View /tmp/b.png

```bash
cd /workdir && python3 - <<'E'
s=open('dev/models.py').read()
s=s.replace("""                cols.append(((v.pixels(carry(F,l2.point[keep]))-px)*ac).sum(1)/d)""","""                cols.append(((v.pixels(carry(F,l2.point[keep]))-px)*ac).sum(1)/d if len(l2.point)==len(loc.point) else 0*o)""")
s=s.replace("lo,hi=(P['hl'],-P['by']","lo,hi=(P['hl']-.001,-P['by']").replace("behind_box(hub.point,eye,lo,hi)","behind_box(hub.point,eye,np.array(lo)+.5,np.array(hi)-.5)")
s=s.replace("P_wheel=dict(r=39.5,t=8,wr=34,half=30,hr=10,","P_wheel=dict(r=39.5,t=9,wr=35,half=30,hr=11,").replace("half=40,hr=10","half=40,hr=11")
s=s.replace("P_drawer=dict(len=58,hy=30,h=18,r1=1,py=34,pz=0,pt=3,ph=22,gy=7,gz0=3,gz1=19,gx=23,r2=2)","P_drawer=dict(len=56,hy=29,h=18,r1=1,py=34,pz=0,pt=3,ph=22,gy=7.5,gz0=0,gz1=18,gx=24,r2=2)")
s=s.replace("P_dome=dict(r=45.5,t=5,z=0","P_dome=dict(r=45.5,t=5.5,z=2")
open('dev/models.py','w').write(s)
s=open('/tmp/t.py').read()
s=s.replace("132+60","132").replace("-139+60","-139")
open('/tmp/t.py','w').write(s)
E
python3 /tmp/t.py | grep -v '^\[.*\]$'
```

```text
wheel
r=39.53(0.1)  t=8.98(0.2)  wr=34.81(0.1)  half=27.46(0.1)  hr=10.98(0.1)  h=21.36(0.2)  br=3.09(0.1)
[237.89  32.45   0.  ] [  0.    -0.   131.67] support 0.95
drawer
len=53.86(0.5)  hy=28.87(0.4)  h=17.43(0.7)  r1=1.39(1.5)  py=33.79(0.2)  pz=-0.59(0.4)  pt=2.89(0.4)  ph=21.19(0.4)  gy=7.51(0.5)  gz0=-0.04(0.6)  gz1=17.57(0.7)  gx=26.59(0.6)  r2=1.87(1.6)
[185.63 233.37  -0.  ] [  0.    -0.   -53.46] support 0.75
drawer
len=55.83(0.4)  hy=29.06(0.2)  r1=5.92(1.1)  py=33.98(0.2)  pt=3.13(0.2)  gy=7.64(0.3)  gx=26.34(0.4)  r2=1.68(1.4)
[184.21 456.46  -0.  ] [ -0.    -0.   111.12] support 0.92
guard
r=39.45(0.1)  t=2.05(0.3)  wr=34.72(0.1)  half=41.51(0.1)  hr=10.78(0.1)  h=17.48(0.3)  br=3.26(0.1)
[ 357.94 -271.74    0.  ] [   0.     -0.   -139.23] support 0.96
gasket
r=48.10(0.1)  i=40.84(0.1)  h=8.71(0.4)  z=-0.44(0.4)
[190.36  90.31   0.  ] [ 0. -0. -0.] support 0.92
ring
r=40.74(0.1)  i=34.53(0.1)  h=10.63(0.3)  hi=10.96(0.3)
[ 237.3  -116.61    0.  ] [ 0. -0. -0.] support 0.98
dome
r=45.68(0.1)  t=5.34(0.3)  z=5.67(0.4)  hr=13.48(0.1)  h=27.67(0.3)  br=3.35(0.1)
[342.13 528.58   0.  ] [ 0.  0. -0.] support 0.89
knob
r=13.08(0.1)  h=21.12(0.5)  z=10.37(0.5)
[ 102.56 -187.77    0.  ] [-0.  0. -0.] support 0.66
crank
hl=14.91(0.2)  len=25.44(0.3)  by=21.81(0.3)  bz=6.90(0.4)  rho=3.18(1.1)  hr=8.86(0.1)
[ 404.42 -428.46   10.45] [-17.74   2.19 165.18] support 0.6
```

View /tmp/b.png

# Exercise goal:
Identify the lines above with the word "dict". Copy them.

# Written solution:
s=s.replace("P_wheel=dict(r=39.5,t=8,wr=34,half=30,hr=10,","P_wheel=dict(r=39.5,t=9,wr=35,half=30,hr=11,").replace("half=40,hr=10","half=40,hr=11")
s=s.replace("P_drawer=dict(len=58,hy=30,h=18,r1=1,py=34,pz=0,pt=3,ph=22,gy=7,gz0=3,gz1=19,gx=23,r2=2)","P_drawer=dict(len=56,hy=29,h=18,r1=1,py=34,pz=0,pt=3,ph=22,gy=7.5,gz0=0,gz1=18,gx=24,r2=2)")
s=s.replace("P_dome=dict(r=45.5,t=5,z=0","P_dome=dict(r=45.5,t=5.5,z=2")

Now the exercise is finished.